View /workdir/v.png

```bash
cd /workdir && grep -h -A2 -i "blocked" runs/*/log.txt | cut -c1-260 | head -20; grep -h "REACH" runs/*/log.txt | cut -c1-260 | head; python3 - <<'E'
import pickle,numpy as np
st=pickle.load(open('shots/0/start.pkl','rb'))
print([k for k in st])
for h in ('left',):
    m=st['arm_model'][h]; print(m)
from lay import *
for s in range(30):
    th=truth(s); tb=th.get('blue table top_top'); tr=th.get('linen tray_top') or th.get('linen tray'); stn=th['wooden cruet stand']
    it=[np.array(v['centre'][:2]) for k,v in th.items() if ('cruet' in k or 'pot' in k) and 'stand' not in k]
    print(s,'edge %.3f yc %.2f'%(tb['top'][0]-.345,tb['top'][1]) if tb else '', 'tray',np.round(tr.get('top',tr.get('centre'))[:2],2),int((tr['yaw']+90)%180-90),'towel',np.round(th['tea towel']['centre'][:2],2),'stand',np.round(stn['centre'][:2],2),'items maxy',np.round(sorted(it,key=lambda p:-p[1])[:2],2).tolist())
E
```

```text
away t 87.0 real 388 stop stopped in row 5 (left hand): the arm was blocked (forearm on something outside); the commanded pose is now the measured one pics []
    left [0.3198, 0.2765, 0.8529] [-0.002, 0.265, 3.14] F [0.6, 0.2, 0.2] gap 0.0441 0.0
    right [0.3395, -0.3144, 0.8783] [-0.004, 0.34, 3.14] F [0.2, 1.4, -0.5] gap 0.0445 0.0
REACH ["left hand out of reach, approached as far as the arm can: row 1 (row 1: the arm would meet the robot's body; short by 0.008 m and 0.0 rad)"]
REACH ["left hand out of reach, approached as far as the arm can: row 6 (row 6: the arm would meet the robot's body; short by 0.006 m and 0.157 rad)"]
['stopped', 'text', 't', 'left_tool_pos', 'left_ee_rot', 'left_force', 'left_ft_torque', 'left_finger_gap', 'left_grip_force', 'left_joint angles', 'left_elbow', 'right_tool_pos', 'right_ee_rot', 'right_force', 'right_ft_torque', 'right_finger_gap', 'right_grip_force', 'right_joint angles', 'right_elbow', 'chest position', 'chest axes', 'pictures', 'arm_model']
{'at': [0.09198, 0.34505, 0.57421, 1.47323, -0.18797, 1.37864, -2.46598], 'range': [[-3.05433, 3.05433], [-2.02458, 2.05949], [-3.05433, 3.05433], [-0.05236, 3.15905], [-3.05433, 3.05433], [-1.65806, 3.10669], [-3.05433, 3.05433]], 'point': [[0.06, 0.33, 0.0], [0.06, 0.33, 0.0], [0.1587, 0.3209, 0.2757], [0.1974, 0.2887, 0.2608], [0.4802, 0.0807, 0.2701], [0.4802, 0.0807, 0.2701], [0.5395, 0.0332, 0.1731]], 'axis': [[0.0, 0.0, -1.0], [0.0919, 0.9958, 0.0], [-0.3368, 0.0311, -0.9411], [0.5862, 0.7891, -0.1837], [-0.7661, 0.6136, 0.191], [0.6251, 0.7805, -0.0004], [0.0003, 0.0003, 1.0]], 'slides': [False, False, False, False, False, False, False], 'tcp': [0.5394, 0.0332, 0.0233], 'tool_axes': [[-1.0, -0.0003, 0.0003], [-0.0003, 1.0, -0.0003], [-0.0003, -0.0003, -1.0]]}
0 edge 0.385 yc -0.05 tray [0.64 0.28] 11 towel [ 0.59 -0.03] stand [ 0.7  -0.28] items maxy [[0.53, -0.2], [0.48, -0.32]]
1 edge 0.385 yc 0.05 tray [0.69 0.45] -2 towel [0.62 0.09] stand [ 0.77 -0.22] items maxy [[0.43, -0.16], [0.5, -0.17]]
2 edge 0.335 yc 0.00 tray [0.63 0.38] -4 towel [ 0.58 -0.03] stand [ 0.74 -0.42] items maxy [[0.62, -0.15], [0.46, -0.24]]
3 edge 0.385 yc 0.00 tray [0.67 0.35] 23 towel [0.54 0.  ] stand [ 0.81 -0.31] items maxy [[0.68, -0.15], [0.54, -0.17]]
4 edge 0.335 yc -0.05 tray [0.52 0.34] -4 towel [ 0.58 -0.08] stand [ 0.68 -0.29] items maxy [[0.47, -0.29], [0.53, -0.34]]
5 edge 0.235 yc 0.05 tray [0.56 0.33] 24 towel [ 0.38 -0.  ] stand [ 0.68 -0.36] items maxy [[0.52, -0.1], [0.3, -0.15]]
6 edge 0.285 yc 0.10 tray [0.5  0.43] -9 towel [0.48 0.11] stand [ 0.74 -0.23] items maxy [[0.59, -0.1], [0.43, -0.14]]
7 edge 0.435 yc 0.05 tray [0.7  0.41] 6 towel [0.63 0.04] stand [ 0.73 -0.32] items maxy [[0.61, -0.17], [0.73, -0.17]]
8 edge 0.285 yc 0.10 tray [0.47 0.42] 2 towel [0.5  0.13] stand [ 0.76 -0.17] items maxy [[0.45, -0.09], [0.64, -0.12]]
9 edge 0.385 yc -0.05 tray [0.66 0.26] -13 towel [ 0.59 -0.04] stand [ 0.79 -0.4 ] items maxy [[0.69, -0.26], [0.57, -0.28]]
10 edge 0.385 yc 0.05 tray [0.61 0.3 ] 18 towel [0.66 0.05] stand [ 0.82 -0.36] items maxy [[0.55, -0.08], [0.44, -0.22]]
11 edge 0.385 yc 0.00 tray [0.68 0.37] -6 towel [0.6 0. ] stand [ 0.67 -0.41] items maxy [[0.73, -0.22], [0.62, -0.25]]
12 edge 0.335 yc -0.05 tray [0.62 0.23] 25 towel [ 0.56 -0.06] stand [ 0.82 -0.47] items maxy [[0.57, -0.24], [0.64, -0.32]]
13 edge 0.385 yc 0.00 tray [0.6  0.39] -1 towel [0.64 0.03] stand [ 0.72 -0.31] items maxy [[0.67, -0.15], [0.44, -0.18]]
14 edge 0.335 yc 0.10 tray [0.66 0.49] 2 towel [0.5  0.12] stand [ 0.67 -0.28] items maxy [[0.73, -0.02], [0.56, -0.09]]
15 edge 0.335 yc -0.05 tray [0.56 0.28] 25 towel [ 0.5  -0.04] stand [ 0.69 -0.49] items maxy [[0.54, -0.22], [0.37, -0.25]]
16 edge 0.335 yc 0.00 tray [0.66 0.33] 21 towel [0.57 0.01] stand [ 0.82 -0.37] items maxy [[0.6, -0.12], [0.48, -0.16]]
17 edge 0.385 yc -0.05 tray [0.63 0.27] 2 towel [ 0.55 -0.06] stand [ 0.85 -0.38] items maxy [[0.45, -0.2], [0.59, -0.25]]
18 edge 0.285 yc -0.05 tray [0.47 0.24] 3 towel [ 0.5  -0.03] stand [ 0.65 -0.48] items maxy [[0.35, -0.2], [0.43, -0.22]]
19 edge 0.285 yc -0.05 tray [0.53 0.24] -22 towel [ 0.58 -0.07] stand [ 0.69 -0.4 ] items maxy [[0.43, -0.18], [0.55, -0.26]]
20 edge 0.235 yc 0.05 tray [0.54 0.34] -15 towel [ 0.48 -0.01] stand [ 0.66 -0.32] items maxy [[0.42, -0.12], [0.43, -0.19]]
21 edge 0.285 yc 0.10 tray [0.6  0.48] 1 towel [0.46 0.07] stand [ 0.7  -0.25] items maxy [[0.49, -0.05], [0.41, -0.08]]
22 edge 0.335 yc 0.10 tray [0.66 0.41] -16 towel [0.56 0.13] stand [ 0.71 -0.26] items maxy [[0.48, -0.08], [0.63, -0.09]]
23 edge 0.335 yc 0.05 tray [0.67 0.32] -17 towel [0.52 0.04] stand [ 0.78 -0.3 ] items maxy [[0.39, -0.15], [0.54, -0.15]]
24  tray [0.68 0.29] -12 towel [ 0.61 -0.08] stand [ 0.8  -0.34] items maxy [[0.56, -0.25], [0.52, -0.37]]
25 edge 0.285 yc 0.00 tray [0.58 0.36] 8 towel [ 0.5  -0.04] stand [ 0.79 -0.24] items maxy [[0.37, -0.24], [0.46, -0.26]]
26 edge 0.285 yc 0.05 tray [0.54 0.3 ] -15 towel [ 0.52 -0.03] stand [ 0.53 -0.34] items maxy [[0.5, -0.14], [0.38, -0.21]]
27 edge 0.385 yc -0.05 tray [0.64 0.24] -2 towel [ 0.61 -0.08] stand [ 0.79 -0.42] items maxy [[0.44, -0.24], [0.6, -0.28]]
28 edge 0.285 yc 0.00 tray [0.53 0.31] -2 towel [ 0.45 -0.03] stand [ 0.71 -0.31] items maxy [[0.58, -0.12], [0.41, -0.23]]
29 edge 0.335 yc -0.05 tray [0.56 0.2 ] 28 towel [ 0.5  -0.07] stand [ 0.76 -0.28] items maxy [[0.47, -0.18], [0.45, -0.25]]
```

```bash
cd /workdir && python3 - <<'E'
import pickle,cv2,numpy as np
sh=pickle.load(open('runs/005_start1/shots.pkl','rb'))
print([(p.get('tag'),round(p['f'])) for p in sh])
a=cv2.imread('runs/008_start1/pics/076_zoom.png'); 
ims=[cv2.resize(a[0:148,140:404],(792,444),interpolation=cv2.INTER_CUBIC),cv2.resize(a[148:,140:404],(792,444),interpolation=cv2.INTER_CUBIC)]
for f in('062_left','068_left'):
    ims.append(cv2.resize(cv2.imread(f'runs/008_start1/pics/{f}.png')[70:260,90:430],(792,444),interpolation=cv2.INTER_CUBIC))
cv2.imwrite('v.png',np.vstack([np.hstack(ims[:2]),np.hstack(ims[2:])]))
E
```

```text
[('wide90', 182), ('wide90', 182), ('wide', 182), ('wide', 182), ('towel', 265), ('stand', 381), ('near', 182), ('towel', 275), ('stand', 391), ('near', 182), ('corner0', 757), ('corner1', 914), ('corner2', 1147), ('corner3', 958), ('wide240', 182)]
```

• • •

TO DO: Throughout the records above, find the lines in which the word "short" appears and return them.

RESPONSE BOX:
REACH ["left hand out of reach, approached as far as the arm can: row 1 (row 1: the arm would meet the robot's body; short by 0.008 m and 0.0 rad)"]
REACH ["left hand out of reach, approached as far as the arm can: row 6 (row 6: the arm would meet the robot's body; short by 0.006 m and 0.157 rad)"]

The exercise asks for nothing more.